Hast du eine Katzenallergie? Damit bist du nicht allein. Schließlich reagiert weltweit etwa jeder fünfte Erwachsene sensibel auf die Allergene der Vierbeiner. Aber was ist eigentlich eine Katzenallergie und wodurch wird sie ausgelöst? Wir klären über das Thema auf und zeigen eine revolutionäre Entwicklung, die Betroffenen ein Zusammenleben mit Katzen trotz Allergie ermöglicht.
Für Katzenfreunde ist es eine niederschmetternde Diagnose: Katzenallergie. Sie bedeutet meistens, dass sich der Besitzer über kurz oder lang vom geliebten Freund trennen muss. Denn bei einer Katzenallergie sind die Symptome alles andere als angenehm. Die Nase kribbelt, juckt und läuft. Hustenreiz stellt sich ein, die Augen tränen und Hautstellen werden rot und jucken.
Das Immunsystem von Betroffenen reagiert auf bestimmte Proteine (Eiweiße). In den meisten Fällen handelt es sich bei einer Katzenallergie um Fel d 1. Hinter dem Begriff verbirgt sich der lateinische Name für Hauskatze: Felis domesticus. Fel d 1 tritt in Speichel, in Talgdrüsen sowie im Urin von Katzen auf. Fel d 1 ist ein hitzebeständiges, sehr leichtes Protein. Es misst gerade einmal ein bis fünf Mikrometer.

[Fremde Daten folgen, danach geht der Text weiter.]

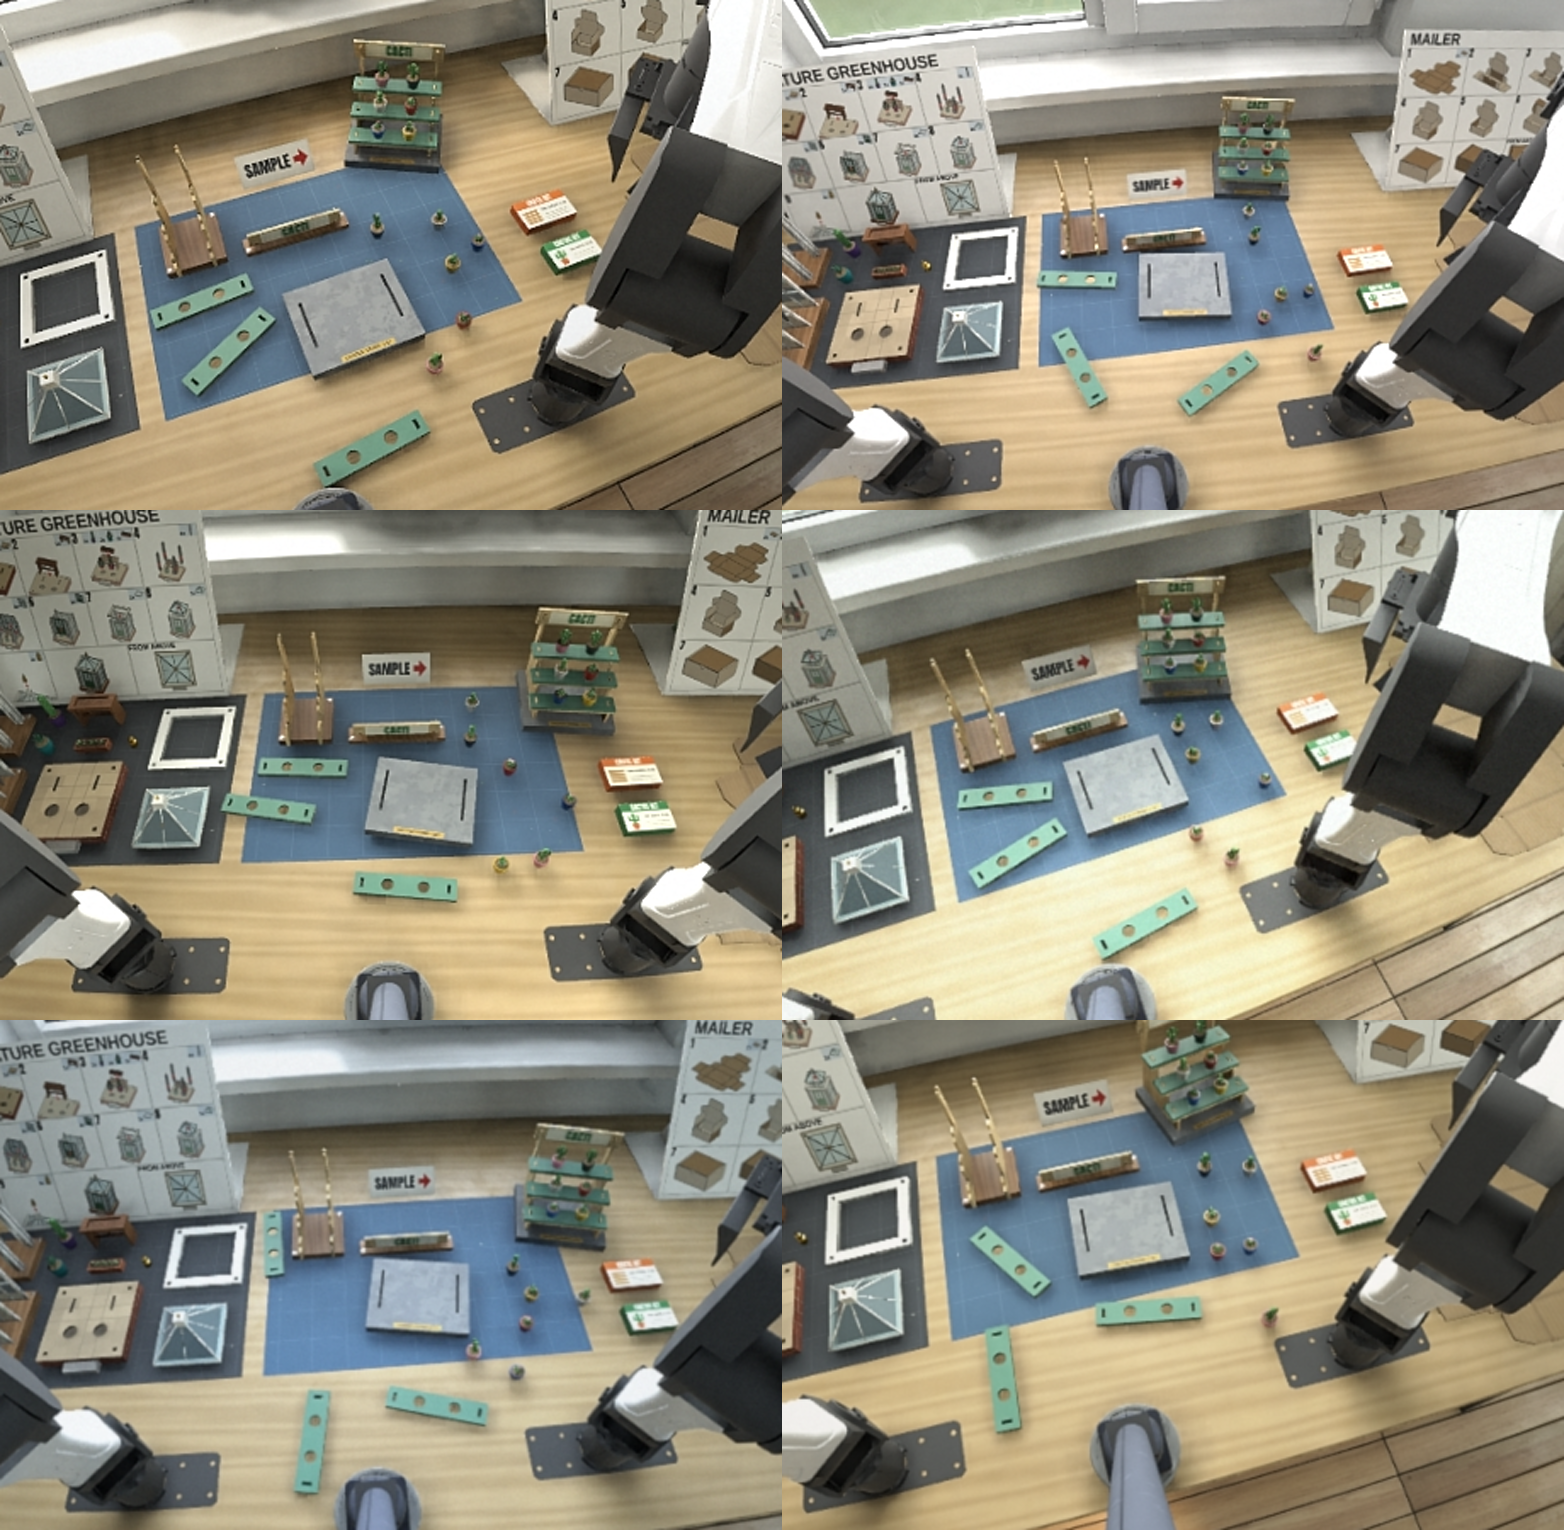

Fel d 1 ist äußerst klebrig und haftet an Staubpartikeln, wodurch es sich wiederum überall in der Wohnung ablegt. Die Katzenhaare stellen nur indirekt ein Problem dar. Sie sind Träger des allergenen Proteins. Katzen betreiben ausgiebige Fellpflege und verteilen auf diese Weise Speichel in ihrem Haarkleid. Durch lose herumschwirrende Haare, durchs Streicheln der Katze oder durch Kontakt zu ihren Liegeplätzen kommt es zu allergischen Reaktionen beim Menschen.
Leider können auch langjährige Katzenhalter mehr oder weniger von einem Tag auf den anderen eine Katzenallergie entwickeln, selbst wenn sie vorher nie Probleme hatten. Menschen, die keine Katze haben, aber bereits allergisch, etwa auf Pollen oder Hausstaubmilben, reagieren, haben ein allgemein erhöhtes Risiko für eine Katzenallergie. Wer einmal allergische Symptome zeigt, der reagiert in der Regel danach immer auf Katzen.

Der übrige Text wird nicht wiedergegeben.